Some long-timers speak to similar prophecies back in the early 90s, and those early Barry Sanders-led squads were certainly thrilling and compelling.

But those teams operated in a fraction of the media. Nor did those teams have to worry about social media. Nor the extra three decades of mostly losing.

It’s simplemath: The difference in the gap between 1957 and 1991 and 1957 and 2023 is vast. In the early 90s, the weight of the losing wasn’t the same. The phrase “Same Old Lions” didn’t exist. Wayne Fontes wasn’t talking about changing perceptions and the soul of a franchise.

Dan Campbell is. Or was, a little over a year ago ahead of last summer’s training camp.

“Man, who doesn’t want to change that?” he asked. “Once you’ve gone through a great suffering, if you will, as it pertains to sports … man, that’s when there’s a great triumph. And to be a part of that, and to be able to help it become that, man, that’s something special.”

A year ago, his team entered camp off a three-win season. No one was talking playoffs. The goal was simple improvement.

Nine wins, fueled by an 8-2 finish to the season, has changed the talk again. Now it’s not just more improvement he and his staff and everyone else wants to see. It’s the playoffs. A division title. A home playoff game.

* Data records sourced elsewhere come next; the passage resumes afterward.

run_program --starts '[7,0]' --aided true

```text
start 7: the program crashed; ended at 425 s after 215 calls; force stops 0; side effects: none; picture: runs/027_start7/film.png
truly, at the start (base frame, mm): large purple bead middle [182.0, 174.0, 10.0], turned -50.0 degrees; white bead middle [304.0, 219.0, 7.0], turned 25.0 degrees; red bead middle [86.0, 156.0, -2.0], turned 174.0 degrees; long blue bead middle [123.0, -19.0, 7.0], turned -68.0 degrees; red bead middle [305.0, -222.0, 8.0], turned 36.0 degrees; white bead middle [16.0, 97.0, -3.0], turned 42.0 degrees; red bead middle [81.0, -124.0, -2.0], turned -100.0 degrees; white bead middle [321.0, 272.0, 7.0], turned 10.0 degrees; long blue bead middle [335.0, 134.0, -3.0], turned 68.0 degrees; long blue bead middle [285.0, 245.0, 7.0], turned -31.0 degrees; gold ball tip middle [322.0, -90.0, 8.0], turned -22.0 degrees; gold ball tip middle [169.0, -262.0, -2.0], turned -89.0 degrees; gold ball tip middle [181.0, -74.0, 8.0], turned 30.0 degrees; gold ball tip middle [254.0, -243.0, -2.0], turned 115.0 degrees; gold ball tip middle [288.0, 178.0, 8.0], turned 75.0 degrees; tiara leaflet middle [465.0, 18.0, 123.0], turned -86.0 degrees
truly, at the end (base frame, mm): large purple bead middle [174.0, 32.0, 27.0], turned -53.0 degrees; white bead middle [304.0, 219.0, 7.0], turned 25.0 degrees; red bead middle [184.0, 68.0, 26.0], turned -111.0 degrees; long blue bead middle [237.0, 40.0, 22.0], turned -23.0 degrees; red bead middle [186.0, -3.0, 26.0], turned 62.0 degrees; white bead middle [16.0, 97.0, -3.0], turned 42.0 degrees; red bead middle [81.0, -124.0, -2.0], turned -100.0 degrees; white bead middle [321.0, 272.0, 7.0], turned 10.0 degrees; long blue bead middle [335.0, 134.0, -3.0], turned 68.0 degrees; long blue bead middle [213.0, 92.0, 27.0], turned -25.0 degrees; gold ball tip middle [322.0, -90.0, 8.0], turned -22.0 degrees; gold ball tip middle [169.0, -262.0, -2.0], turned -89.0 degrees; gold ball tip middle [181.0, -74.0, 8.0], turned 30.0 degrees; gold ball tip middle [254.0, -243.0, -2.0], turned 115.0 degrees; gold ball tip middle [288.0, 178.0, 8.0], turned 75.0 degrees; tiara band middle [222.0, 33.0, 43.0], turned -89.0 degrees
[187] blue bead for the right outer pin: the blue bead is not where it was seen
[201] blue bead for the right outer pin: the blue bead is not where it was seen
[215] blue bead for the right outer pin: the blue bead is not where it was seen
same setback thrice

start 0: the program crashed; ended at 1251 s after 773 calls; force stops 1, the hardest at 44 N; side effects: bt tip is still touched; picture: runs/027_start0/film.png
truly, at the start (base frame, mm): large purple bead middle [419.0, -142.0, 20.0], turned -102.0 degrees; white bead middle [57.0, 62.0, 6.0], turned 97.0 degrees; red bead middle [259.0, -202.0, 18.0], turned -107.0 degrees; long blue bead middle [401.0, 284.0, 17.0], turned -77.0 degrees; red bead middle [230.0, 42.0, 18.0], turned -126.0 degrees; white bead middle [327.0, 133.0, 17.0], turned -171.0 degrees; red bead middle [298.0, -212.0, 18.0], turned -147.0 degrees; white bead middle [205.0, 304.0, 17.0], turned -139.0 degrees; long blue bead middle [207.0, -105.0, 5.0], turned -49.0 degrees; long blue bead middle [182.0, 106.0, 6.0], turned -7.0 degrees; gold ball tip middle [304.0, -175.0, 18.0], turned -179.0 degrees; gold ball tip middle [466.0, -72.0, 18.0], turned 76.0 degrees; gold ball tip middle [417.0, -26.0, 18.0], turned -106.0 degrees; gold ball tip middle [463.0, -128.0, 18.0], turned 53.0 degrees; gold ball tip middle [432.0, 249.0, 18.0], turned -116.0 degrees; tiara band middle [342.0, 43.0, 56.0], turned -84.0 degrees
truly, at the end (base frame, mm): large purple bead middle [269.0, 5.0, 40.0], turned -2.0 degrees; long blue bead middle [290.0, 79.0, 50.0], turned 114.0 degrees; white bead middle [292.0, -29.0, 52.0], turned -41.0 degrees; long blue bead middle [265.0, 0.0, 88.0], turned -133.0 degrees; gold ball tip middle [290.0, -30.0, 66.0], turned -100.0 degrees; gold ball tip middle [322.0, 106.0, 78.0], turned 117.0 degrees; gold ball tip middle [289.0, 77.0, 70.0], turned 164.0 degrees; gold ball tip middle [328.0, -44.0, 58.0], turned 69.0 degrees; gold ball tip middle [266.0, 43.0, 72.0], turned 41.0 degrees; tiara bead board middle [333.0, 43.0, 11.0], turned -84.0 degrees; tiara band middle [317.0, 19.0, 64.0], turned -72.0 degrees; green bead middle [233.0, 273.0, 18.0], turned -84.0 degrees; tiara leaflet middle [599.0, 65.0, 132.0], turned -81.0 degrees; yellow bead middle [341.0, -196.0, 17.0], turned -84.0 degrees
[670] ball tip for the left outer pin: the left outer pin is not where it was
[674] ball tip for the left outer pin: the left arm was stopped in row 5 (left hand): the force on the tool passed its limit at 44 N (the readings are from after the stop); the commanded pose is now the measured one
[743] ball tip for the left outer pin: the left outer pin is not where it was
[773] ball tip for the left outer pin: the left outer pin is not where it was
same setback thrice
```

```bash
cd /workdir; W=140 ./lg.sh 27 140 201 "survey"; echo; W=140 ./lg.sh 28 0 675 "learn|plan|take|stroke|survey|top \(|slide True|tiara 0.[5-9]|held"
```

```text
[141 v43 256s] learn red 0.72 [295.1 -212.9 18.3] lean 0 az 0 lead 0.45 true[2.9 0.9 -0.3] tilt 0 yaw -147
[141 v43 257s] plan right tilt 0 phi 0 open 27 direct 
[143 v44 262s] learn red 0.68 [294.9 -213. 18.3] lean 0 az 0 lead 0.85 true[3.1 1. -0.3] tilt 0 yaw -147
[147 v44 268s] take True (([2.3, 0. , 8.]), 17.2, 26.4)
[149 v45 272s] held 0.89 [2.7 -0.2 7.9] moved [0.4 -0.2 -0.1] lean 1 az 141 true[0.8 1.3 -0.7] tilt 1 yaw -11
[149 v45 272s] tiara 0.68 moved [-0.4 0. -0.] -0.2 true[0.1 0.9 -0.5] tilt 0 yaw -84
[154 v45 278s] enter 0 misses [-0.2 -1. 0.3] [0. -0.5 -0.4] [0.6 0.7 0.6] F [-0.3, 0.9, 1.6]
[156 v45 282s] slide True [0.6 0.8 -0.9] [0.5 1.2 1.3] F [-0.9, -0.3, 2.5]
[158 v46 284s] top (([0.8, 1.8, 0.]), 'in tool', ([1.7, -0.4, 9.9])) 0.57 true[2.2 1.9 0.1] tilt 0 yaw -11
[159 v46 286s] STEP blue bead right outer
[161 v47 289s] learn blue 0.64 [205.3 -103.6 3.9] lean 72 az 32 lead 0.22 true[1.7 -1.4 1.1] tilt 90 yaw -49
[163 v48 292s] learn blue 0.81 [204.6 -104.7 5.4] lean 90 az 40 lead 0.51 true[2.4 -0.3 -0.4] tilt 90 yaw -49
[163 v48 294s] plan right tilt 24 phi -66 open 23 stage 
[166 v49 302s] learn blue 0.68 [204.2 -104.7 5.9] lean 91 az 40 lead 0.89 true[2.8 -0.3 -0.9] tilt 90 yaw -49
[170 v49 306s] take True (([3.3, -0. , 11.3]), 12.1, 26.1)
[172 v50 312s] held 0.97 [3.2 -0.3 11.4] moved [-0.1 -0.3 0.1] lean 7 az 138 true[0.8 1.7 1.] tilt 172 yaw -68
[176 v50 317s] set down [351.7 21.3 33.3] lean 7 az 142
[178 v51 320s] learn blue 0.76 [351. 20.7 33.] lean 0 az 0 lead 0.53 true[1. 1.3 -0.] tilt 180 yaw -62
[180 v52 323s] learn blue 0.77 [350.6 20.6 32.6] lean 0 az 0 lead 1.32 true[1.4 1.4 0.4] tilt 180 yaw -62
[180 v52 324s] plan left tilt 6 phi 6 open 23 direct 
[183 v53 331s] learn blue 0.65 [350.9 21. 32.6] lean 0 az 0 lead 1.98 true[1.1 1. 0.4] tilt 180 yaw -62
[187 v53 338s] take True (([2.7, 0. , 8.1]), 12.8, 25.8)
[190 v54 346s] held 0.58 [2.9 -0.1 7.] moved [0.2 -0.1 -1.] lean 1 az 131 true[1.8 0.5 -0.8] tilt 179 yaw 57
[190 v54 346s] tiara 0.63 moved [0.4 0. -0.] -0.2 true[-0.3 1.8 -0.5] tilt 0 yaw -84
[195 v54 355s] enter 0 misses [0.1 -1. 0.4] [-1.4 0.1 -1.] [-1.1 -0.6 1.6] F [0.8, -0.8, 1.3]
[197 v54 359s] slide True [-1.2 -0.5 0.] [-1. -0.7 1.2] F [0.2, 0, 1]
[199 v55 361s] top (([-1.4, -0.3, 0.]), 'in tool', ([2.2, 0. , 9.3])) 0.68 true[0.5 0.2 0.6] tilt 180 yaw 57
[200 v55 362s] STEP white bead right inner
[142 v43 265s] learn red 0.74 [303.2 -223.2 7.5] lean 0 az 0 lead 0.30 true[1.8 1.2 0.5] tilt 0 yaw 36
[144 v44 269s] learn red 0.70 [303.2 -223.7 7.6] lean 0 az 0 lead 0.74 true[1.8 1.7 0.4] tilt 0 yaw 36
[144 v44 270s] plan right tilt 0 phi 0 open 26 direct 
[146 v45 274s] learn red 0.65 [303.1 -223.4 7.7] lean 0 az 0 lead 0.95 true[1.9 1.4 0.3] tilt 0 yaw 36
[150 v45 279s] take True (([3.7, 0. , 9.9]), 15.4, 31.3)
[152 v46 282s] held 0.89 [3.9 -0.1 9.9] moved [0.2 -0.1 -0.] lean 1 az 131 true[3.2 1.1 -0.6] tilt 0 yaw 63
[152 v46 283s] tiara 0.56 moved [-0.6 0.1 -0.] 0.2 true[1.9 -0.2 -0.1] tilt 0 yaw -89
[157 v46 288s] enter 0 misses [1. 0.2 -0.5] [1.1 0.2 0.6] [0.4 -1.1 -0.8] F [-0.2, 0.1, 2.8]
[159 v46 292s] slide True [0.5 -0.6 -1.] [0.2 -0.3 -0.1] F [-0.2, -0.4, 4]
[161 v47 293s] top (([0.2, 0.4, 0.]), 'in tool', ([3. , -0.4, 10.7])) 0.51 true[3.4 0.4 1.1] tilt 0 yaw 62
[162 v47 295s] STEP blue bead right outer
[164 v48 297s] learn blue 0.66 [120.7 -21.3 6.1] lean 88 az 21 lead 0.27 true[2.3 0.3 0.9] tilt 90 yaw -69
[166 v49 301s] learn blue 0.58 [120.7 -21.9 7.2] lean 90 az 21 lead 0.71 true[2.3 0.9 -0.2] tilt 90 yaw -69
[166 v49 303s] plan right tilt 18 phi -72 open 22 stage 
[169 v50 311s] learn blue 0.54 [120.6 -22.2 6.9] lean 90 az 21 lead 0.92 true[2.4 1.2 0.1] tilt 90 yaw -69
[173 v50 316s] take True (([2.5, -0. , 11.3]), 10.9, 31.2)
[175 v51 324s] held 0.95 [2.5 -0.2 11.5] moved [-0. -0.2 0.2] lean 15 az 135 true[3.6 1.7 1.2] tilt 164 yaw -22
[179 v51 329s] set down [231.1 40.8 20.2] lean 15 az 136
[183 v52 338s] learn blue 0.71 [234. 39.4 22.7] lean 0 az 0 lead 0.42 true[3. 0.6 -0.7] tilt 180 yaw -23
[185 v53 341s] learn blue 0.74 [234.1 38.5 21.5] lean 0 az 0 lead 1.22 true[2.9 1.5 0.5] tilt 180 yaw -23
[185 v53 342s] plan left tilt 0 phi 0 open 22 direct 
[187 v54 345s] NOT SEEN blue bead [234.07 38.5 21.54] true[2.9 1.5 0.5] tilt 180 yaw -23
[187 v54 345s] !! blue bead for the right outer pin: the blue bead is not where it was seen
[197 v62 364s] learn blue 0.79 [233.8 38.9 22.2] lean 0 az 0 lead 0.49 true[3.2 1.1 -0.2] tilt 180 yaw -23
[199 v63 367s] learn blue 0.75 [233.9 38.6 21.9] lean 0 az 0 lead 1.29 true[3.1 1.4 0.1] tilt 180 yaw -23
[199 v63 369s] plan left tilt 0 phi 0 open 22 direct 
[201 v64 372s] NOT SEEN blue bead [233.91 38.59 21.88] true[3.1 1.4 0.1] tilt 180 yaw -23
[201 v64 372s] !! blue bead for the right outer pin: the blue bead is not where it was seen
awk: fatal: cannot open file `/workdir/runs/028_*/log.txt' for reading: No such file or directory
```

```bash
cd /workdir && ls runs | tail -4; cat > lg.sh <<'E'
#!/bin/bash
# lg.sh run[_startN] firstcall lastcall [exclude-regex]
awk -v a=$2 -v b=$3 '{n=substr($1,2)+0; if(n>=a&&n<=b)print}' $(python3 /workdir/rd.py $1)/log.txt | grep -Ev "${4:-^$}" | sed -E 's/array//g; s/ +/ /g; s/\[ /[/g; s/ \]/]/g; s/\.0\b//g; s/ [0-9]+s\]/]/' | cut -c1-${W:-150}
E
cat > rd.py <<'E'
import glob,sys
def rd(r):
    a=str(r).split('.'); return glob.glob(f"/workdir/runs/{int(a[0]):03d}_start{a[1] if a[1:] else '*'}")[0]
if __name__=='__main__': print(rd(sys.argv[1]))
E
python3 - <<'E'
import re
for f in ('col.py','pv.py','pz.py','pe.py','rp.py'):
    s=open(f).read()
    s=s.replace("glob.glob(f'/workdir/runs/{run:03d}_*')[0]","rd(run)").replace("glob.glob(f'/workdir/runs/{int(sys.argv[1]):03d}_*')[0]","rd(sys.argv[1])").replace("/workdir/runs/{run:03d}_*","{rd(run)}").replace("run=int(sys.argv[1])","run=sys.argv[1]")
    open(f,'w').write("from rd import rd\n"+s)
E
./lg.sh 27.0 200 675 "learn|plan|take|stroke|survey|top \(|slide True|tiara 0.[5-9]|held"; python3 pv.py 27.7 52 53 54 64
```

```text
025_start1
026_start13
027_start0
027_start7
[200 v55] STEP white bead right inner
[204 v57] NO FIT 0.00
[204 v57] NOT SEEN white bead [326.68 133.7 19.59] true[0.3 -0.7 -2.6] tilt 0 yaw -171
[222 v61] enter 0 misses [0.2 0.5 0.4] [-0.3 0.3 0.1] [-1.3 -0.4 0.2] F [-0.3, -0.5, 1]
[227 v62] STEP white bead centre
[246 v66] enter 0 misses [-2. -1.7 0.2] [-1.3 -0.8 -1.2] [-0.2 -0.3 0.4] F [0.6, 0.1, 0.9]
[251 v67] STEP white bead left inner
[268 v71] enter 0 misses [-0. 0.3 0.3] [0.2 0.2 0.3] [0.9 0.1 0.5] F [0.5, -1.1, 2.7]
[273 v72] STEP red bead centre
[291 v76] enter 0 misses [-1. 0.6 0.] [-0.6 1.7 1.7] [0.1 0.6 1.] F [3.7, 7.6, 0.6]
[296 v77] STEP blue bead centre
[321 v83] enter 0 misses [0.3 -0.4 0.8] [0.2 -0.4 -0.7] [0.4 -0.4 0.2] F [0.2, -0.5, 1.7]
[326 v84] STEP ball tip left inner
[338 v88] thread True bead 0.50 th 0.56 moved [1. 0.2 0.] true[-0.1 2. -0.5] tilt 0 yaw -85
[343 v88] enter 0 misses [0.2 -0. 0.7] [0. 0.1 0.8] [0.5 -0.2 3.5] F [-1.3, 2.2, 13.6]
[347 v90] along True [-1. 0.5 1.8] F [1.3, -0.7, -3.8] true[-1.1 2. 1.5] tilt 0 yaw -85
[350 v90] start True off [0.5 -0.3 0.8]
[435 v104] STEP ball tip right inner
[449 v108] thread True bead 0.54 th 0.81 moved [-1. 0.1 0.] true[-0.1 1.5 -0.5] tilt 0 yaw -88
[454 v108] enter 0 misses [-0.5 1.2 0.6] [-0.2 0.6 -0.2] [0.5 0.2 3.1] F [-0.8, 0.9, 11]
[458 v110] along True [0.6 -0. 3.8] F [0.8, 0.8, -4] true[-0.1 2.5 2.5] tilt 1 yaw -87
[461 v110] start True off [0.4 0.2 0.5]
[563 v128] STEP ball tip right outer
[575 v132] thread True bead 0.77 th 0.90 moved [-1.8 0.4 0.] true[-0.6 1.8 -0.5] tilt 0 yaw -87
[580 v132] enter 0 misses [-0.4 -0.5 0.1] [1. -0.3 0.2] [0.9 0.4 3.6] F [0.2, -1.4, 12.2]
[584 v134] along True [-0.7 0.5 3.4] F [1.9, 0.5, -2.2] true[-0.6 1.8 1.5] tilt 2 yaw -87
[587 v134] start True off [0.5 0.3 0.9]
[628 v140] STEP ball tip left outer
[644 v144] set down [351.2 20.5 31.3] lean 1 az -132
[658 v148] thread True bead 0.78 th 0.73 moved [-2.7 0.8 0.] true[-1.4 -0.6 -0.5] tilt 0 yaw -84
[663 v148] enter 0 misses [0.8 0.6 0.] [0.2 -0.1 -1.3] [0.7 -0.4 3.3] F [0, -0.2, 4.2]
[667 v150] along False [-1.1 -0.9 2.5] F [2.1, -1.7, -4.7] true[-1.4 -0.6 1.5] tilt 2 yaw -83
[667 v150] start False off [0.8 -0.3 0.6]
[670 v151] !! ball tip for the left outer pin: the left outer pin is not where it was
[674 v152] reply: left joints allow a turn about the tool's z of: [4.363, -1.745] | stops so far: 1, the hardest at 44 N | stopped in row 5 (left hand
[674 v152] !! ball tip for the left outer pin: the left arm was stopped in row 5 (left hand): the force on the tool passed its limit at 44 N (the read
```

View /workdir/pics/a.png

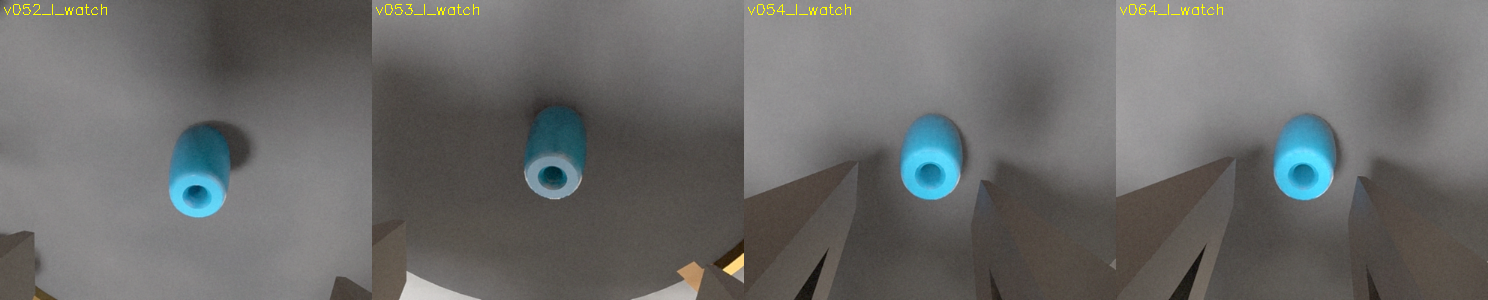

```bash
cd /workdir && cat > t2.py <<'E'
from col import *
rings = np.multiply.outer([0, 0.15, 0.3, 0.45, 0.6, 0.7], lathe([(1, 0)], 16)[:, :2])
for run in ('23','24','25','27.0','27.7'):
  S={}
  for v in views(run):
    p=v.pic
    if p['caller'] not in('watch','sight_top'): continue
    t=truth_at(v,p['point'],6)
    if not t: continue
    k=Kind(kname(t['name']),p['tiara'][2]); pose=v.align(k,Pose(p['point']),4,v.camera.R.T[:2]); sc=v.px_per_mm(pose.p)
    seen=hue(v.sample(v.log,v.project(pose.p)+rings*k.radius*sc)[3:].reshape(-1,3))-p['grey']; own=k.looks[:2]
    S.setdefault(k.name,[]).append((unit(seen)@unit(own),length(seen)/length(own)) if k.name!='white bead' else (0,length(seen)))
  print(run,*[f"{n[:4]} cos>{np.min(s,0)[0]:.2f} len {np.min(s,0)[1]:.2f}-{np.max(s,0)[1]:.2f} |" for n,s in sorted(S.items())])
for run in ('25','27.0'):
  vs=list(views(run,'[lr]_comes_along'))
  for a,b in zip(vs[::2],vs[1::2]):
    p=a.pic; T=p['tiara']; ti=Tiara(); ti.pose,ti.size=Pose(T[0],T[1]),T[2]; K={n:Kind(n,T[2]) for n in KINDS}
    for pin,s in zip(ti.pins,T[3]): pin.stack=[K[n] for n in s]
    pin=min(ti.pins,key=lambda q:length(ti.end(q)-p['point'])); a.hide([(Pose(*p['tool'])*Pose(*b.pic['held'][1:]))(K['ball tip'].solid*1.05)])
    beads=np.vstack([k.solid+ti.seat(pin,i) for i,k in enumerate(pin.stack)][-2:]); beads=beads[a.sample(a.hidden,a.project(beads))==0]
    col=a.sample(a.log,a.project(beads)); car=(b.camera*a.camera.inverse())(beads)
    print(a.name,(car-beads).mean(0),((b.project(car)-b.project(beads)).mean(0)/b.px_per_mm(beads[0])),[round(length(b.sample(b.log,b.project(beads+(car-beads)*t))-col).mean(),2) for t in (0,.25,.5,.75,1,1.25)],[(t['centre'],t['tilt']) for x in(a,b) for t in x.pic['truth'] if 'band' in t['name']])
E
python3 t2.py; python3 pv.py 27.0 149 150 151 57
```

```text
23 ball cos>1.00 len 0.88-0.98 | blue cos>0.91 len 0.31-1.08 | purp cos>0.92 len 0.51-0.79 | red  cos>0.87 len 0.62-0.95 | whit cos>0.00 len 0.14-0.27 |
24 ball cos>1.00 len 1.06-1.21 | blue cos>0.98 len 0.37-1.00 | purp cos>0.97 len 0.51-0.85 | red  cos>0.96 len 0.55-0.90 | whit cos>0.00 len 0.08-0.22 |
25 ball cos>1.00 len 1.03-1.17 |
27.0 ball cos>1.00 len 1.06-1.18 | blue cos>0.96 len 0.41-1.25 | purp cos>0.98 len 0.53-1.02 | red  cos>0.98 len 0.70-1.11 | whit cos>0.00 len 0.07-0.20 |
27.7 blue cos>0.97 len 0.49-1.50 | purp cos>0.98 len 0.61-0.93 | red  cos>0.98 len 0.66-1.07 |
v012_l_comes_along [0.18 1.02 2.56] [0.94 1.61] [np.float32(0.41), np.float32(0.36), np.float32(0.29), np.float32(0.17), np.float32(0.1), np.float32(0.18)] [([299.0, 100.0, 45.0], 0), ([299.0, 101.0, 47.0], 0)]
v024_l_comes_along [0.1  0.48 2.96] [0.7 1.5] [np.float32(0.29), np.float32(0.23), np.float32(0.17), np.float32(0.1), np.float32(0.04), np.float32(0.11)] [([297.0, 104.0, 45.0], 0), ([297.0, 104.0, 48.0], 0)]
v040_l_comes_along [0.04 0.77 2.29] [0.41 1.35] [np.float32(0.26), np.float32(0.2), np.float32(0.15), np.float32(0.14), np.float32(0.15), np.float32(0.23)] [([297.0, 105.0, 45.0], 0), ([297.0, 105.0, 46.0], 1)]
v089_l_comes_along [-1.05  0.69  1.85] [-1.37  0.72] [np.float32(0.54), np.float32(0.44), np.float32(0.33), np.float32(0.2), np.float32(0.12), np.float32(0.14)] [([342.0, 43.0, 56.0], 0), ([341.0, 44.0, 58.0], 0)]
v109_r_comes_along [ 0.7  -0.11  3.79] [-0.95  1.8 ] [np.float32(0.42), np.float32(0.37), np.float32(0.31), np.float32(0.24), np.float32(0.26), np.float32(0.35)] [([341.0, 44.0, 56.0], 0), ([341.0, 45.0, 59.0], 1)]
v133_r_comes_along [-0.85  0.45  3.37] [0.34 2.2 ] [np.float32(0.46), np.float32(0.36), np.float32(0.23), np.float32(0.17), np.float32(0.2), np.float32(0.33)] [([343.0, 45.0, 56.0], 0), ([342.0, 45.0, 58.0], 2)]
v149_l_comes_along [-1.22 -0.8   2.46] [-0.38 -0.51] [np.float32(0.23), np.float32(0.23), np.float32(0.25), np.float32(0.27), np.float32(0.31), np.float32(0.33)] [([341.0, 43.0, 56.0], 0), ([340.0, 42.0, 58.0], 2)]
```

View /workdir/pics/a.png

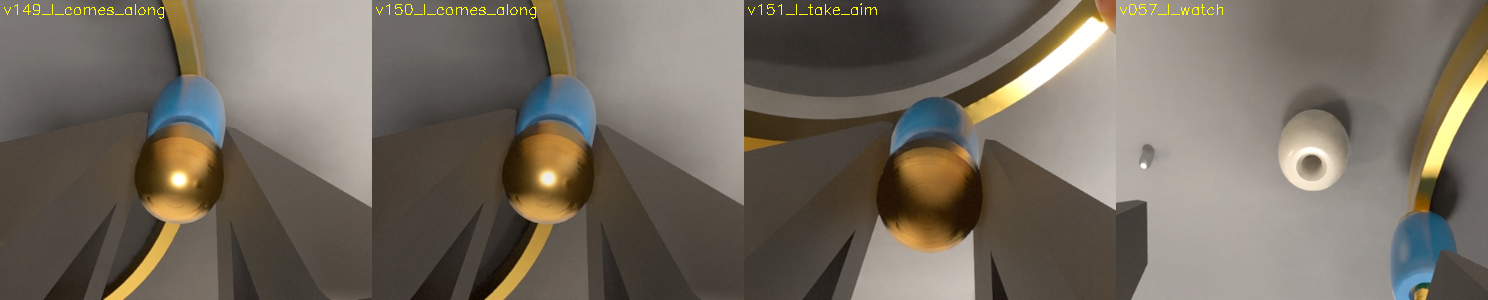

Maybe … even … a … playoff … win.

It’s possible and, frankly, almost expected at this point, after months of sunny pub. The national analysts jumped on the train long ago.

Is it fair?

It doesn’t matter, not at this point. Not that Campbell or his players are worried about whether the expectations are fair or not. It is easy, however, to forget this team started 1-6 last season.

Easy to forget the historically inept defense, the helpful schedule the second half of the year, and some of the offensively challenged teams they faced.

That won’t be an issue next week. The Lions and their revamped secondary and their increased depth along the defensive line will get a test against the best quarterback in the game and one of the league’s best offensive minds.

And while it would be ludicrous to judge the Lions off a single game, a score that gets ugly will unsettle. The Lions don’t have to beat the Chiefs to keep the expectation rolling. Being competitive would help though.

Here’s betting that they will show the 8-2 finish wasn’t a fluke, that it was the distillation of a few breaks, sure — everyone needs ’em — but also a distillation of what Campbell and Brad Holmes and Sheila Hamp are building.

That these Lions really, truly are different, and headed in a different direction, a new direction. And if it falls apart sometime between now and Thanksgiving, and the Lions are wasting the football-loving nation’s time on Turkey Day, well, that’ll sting, in a way a football season hasn’t stung around here in a long time.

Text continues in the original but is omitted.